Creative Commons License


JOURNAL OF PORPHYRINS AND PHTHALOCYANINES, vol.17, pp.573-586, 2013 (SCI-Expanded) identifier identifier


A phthalonitrile precursor 4-(3-hydroxypropylmercapto)phthalonitrile (3) was synthesized via a base-catalyzed nucleophilic aromatic nitro displacement of 4-nitrophthalonitrile with the 3-mercapto-1-propanol.
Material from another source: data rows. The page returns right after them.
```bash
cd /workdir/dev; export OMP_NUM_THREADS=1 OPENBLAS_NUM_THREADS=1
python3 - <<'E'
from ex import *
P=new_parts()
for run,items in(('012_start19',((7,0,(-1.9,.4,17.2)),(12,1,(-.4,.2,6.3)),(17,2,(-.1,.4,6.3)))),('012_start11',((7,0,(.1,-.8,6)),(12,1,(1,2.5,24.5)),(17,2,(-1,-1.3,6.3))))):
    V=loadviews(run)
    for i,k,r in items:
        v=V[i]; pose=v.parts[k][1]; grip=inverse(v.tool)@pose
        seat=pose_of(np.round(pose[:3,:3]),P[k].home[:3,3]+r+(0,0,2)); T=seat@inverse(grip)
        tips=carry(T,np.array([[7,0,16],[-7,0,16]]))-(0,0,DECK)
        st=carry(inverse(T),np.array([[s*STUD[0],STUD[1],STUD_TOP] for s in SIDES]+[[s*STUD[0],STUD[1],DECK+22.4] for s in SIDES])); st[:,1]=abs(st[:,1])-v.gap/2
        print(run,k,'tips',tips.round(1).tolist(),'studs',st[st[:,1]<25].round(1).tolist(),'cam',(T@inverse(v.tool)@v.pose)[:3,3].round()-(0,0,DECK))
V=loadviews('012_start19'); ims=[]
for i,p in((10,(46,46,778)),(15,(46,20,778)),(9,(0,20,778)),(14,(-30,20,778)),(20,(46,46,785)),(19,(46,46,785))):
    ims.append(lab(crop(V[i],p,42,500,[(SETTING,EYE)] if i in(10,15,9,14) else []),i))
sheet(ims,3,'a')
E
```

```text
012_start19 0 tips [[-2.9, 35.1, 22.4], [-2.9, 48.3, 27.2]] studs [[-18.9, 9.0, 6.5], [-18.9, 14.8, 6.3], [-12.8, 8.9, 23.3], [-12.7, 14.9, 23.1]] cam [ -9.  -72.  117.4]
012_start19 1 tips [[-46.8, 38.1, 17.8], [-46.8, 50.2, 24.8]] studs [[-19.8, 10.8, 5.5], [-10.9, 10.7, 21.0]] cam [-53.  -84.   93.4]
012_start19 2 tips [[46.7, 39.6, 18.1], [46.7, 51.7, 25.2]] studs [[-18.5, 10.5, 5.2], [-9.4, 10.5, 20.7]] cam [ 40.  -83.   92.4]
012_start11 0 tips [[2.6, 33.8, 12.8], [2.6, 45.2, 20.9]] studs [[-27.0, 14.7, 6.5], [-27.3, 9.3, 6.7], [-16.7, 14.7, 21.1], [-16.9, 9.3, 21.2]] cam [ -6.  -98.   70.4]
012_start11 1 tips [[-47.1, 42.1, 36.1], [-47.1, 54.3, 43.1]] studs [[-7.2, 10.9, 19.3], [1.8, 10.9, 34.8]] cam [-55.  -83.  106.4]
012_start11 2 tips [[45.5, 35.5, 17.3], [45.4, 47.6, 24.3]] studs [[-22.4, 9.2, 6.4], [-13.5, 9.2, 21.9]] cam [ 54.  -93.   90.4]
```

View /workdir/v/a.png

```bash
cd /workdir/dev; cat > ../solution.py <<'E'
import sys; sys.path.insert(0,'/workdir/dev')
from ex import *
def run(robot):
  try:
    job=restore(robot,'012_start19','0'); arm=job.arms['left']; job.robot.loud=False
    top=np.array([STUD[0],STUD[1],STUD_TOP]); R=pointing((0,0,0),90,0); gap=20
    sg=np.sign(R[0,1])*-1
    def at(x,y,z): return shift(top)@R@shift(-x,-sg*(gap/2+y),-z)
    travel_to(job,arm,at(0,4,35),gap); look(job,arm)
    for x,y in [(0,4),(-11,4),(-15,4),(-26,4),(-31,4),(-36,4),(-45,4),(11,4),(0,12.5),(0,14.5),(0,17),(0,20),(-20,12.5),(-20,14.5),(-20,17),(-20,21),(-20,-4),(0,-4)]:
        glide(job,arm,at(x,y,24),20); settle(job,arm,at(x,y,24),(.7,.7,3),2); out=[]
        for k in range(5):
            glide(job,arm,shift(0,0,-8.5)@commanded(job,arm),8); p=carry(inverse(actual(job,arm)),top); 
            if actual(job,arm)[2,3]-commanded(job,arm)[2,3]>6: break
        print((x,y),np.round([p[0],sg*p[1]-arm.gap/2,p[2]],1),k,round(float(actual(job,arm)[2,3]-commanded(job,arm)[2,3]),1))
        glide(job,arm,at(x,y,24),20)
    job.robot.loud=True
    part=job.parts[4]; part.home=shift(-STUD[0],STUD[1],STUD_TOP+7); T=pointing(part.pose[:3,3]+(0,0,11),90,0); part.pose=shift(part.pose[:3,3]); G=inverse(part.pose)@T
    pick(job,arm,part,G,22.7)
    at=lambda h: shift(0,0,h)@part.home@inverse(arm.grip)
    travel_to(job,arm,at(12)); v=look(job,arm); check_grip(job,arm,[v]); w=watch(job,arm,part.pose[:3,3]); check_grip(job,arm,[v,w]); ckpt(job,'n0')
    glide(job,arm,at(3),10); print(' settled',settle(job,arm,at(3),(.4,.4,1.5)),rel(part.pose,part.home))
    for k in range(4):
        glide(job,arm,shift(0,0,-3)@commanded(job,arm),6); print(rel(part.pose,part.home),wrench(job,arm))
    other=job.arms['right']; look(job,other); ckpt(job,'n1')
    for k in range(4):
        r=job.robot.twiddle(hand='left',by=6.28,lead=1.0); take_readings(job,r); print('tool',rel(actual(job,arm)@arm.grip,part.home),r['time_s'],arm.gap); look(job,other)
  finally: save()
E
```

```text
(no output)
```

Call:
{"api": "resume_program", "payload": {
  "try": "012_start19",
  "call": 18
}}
A novel tetrasubstituted metal-free phthalocyanine (4) (M = 2H) and its metal complexes (5-8) (M = Zn, Ni, Cu and Co) bearing 3-hydroxypropylmercapto moieties were prepared by the cyclotetramerization reaction of (3) with the appropriate materials. The visible spectra of the zinc(II) phthalocyanine (5) was recorded with different concentrations and different ions as Ag+, Hg2+ and Pb2+ in DMF and also with different solvents as dimethylformamide and pyridine. Fluorescence spectrum of the compound (5) was also studied. Temperature and frequency dependence of AC conductivity for (4-8) was investigated in air and under vacuum and were found to be similar to 10(-8)-10(-5) S.m(-1). Thermal properties of the phthalocyanines were examined by differential scanning calorimetry. All the novel compounds have been characterized by elemental analysis, UV-vis, FT-IR, NMR and MS spectral data and DSC techniques.